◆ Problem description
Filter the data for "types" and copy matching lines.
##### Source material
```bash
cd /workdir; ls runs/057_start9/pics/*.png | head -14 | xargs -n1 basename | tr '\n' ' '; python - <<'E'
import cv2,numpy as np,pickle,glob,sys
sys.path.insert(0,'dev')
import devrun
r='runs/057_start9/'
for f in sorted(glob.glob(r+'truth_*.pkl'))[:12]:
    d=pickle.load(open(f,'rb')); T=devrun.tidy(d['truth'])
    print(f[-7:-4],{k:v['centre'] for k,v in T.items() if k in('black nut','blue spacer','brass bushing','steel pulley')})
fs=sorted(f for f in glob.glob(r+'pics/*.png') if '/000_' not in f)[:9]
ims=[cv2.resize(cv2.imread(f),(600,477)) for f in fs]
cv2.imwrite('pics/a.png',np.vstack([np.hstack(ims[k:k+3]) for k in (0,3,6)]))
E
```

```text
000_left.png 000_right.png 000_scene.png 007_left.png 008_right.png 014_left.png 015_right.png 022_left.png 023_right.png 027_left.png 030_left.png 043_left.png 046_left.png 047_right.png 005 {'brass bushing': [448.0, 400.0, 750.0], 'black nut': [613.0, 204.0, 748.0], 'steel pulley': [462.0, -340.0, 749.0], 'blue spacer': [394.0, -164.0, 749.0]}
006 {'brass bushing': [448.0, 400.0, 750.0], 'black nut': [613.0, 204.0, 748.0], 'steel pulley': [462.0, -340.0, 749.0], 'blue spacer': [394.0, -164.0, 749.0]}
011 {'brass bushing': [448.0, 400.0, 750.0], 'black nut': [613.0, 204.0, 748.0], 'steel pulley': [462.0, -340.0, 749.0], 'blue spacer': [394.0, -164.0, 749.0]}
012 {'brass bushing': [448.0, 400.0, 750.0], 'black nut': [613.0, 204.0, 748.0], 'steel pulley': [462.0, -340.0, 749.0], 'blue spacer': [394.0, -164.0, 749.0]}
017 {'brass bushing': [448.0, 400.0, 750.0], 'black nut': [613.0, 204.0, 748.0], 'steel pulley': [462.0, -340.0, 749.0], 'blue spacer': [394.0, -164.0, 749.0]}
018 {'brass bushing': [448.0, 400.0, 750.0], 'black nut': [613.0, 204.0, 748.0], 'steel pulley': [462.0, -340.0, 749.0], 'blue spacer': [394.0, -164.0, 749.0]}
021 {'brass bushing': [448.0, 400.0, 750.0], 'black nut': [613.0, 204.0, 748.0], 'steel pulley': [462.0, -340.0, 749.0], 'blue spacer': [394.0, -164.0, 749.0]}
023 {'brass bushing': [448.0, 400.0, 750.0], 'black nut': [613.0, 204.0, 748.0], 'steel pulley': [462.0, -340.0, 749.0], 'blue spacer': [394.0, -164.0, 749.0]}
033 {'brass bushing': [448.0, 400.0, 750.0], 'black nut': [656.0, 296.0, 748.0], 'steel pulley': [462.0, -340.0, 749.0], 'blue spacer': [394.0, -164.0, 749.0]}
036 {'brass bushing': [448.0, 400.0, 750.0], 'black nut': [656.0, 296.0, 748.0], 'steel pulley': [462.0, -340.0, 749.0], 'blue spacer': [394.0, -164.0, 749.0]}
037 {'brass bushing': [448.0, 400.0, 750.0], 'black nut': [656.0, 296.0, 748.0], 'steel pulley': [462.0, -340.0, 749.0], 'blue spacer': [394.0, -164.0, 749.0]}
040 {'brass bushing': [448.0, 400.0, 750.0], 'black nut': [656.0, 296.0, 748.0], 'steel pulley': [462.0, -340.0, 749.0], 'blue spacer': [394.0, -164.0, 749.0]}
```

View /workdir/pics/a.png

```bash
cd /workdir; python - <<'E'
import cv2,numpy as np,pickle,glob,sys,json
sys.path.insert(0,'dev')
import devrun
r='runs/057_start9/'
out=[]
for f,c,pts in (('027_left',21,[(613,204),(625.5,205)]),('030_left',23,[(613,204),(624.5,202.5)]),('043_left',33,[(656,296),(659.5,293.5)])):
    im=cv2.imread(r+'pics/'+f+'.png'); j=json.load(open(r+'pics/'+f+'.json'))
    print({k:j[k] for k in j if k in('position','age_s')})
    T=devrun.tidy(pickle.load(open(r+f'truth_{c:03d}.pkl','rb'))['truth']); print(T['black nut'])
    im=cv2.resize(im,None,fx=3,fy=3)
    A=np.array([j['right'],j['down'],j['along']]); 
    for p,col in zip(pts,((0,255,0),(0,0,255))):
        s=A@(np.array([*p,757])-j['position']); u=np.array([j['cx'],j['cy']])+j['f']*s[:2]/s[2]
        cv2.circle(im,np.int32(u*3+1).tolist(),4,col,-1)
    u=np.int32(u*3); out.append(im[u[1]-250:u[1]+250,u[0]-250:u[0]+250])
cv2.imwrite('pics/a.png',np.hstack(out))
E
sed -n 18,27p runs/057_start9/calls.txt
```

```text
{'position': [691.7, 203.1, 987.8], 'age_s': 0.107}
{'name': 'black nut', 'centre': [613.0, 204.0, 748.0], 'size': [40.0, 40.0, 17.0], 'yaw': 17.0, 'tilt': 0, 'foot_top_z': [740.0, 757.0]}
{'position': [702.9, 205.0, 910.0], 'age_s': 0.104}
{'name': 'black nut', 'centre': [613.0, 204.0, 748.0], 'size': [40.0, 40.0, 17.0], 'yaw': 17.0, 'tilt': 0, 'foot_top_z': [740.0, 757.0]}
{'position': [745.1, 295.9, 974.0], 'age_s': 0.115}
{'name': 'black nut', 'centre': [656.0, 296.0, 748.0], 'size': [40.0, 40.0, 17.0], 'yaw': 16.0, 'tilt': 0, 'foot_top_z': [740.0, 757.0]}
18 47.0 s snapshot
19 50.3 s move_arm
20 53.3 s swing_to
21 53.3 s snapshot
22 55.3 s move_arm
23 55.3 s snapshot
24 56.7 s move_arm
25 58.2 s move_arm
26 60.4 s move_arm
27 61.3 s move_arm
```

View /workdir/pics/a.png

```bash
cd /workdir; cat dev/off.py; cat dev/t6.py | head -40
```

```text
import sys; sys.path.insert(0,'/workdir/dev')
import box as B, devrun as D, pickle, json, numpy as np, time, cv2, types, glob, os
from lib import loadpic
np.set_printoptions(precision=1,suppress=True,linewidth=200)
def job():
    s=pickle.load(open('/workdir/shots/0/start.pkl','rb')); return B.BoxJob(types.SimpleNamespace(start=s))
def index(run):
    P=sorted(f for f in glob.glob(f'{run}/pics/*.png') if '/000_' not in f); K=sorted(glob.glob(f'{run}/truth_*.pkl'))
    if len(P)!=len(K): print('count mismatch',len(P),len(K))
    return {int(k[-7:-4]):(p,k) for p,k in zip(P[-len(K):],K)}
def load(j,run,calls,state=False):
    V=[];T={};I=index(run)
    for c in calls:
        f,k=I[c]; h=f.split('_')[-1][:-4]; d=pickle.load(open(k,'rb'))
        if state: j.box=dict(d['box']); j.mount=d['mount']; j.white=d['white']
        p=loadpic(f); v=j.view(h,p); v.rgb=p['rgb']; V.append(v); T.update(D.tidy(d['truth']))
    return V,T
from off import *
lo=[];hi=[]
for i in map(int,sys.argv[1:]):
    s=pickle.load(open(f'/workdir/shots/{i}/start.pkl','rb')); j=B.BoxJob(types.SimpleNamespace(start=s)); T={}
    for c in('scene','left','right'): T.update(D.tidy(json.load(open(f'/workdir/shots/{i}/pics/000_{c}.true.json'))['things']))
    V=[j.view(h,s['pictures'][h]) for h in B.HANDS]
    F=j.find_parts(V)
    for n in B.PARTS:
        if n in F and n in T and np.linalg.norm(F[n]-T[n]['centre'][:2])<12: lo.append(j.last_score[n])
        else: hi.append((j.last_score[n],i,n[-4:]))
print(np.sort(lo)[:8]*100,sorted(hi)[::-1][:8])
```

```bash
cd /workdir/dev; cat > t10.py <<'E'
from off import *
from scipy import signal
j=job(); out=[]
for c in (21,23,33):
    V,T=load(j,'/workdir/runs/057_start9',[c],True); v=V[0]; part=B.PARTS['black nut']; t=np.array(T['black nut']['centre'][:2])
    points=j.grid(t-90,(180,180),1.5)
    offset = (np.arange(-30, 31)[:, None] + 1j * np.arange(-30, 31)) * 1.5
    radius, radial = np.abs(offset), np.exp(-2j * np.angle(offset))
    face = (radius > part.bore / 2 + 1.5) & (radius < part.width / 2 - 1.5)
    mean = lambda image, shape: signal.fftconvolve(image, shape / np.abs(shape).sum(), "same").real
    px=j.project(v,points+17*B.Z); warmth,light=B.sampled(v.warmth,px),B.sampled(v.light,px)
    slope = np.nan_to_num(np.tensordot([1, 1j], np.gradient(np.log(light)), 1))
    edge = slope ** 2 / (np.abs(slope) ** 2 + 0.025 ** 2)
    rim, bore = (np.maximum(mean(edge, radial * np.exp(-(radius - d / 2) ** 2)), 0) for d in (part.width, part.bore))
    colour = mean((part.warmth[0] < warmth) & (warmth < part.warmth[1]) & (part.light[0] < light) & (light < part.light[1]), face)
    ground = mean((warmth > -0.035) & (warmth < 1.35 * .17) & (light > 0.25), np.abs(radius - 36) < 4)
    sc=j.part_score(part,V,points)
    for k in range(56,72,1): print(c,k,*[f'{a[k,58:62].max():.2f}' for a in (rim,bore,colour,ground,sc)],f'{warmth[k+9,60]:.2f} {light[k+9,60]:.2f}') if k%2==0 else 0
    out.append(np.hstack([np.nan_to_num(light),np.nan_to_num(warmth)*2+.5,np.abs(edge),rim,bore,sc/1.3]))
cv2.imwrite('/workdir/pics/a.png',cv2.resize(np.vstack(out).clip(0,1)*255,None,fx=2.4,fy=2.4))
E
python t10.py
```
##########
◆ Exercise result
import box as B, devrun as D, pickle, json, numpy as np, time, cv2, types, glob, os
    s=pickle.load(open('/workdir/shots/0/start.pkl','rb')); return B.BoxJob(types.SimpleNamespace(start=s))
    s=pickle.load(open(f'/workdir/shots/{i}/start.pkl','rb')); j=B.BoxJob(types.SimpleNamespace(start=s)); T={}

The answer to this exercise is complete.